Kompetenz Die Besucher des Katholikentags haben kompetente Gesprächspartner. Unter dem Motto »Frag den Rabbiner!« steht Josef Bloch Rede und Antwort. »Ein Palast in der Zeit«, heißt der Vortrag, in dem David Martin Kurz vom Landesverband der Israelitischen Kultusgemeinden in Bayern über die Bedeutung des Schabbats sprechen wird. Die Feste des jüdischen Volkes werden »im Klang ihrer Gebete« vorgestellt. Kein Thema des Judentums bleibt unberücksichtigt. Die Podien und Vorträge finden in einem extra ausgewiesenen Lehrhaus nahe der Synagoge statt. Dort wird auch Ilse Danziger selbst sprechen. »Einen neuen Anfang wagen«, ist ihr Vortrag überschrieben. Es geht über den Wiederaufbau jüdischen Lebens in Bayern.

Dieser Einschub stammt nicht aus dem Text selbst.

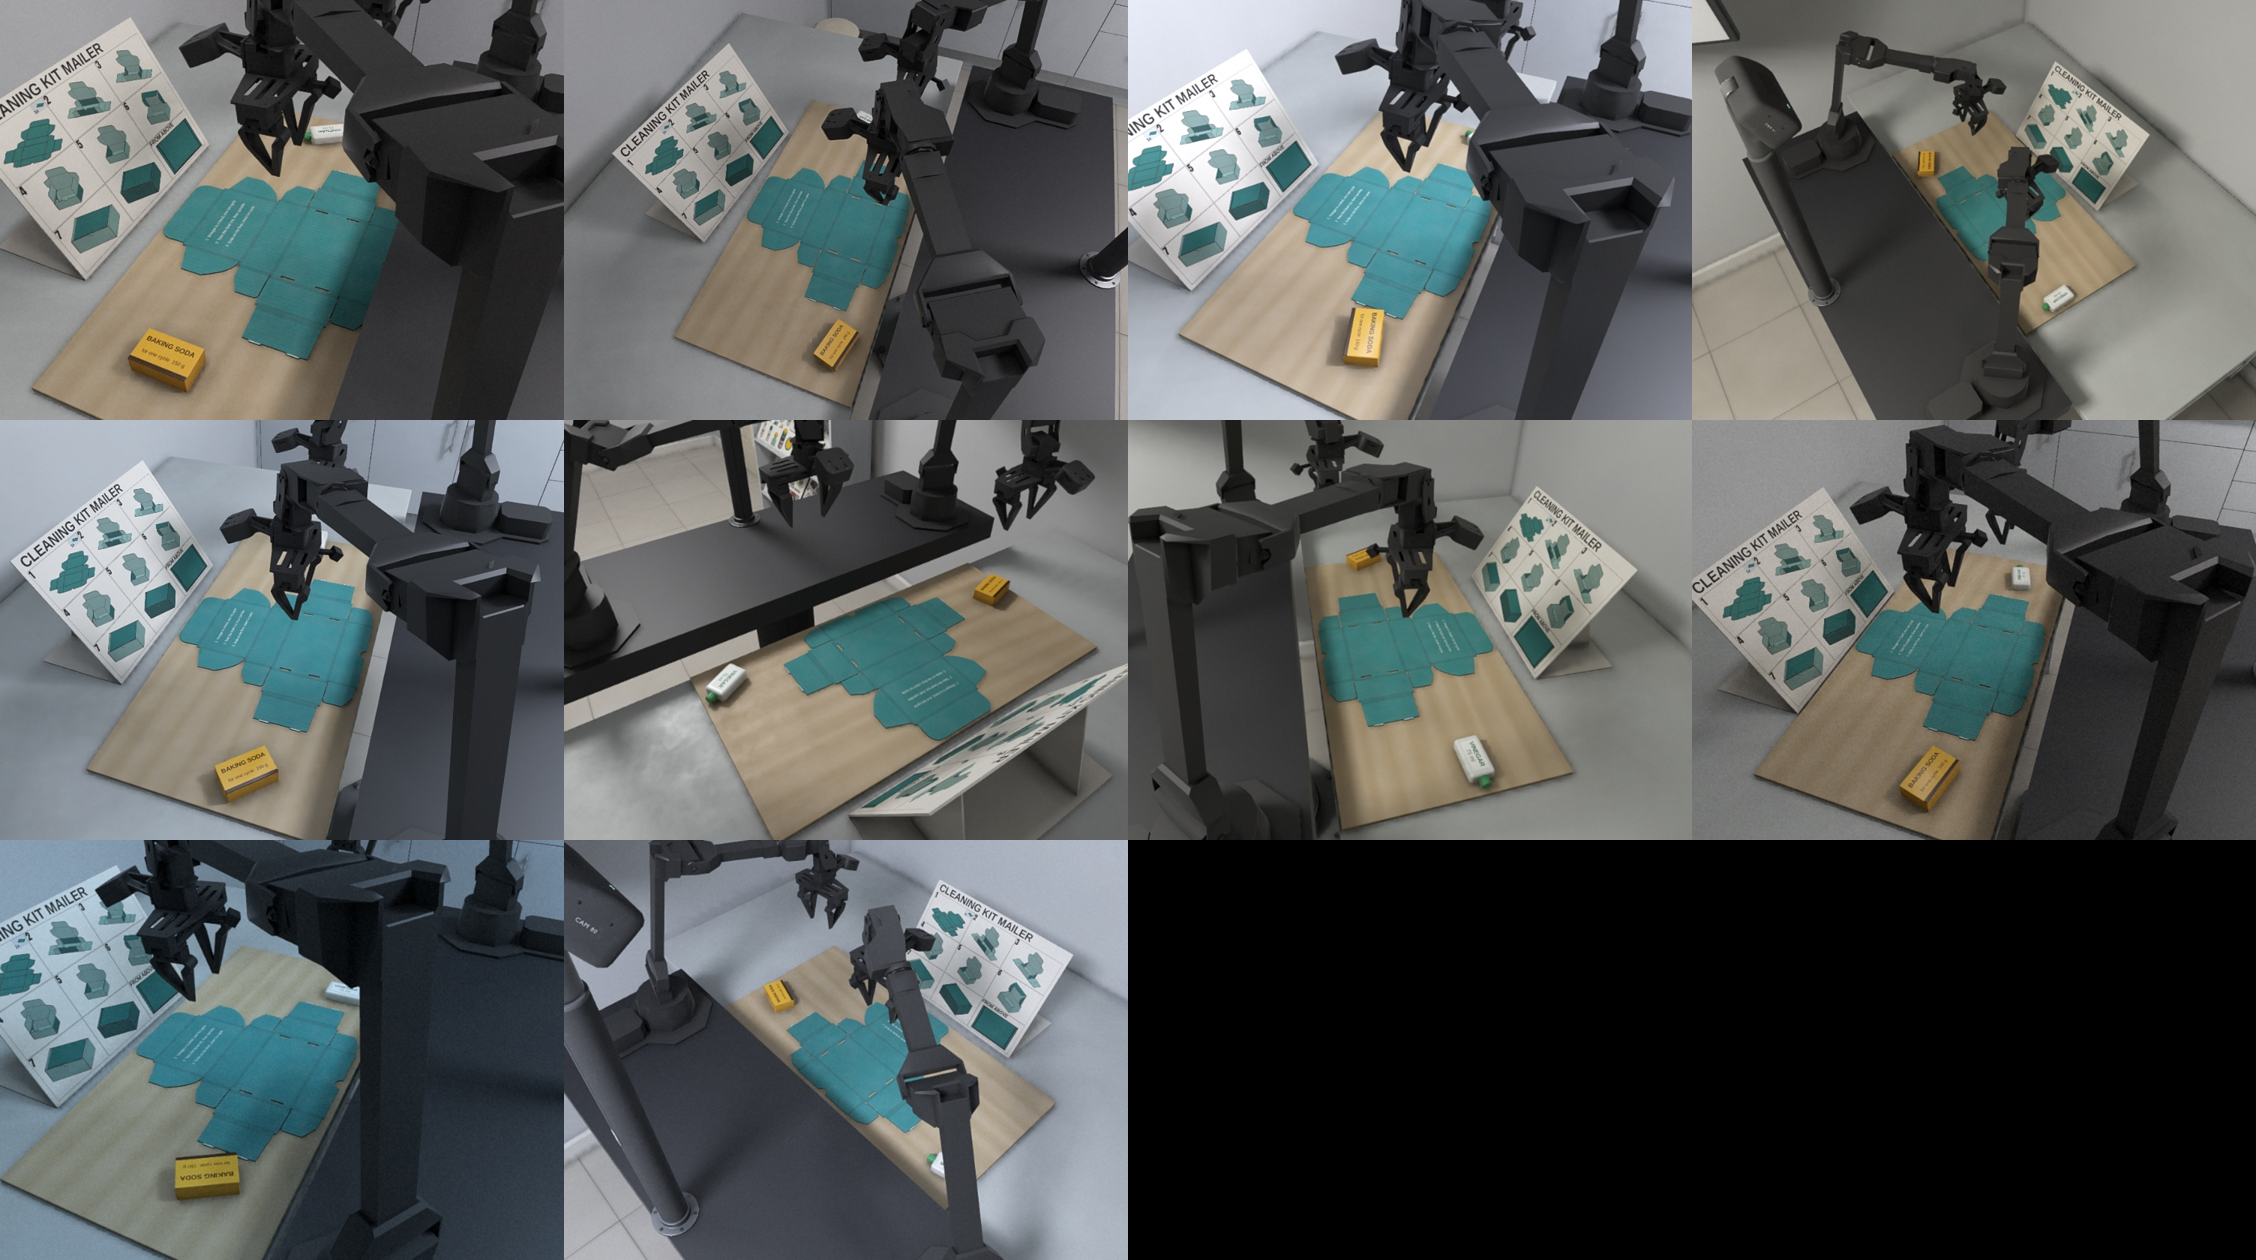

Die Ausstellung »Im Wartesaal Deutschland« über Mendl Man und die jiddische DP-Zeitung »Der nayer Moment« beleuchtet Regensburgs Rolle für das Judentum nach dem Krieg. Bis einschließlich Freitag werden stündlich Führungen: durch die Synagoge, das jüdische Regensburg (Martin David Kurz) sowie eine Stolpersteinführung von Rainer Ehm angeboten. Gleich der erste Rundgang am Donnerstag um 14 Uhr baut eine Brücke zu allen drei Religionen: Er startet an der Synagoge, geht zur Moschee und endet in der Kirche.

Die Regensburger Gemeinde
Eine jüdische Gemeinde existiert in Regensburg mindestens seit dem 10. Jahrhundert innerhalb der Mauern des alten Römerlagers Castra Regina. Im 11. Jahrhundert erreichte die Gemeinde ihre erste Blütezeit. 1195/96 kam Rabbi Jehuda ben Samuel he-hasid (»Jehuda der Fromme«) nach Regensburg und gründete eine berühmte Talmudschule. Regensburg war für einige Jahre Zentrum jüdischer Theologie. 1519 wurden die Juden aus der reichsfreien Stadt vertrieben. Zwischen 1861 und 1871 wuchs die Gemeinde auf 430 Mitglieder an. Unter Rabbiner Dr. Seligmann-Mayer wurde 1912 eine große Synagoge gebaut, mit Gemeindehaus, Betsaal und Schule, die in der Pogromnacht 1938 in Flammen aufging. Die Namen Hans Rosengold und Otto Schwerdt stehen für den Neubeginn nach 1945. Durch die Zuwanderung aus den Ländern der ehemaligen Sowjetunion ist die Gemeinde mittlerweile auf über 1000 Mitglieder angewachsen.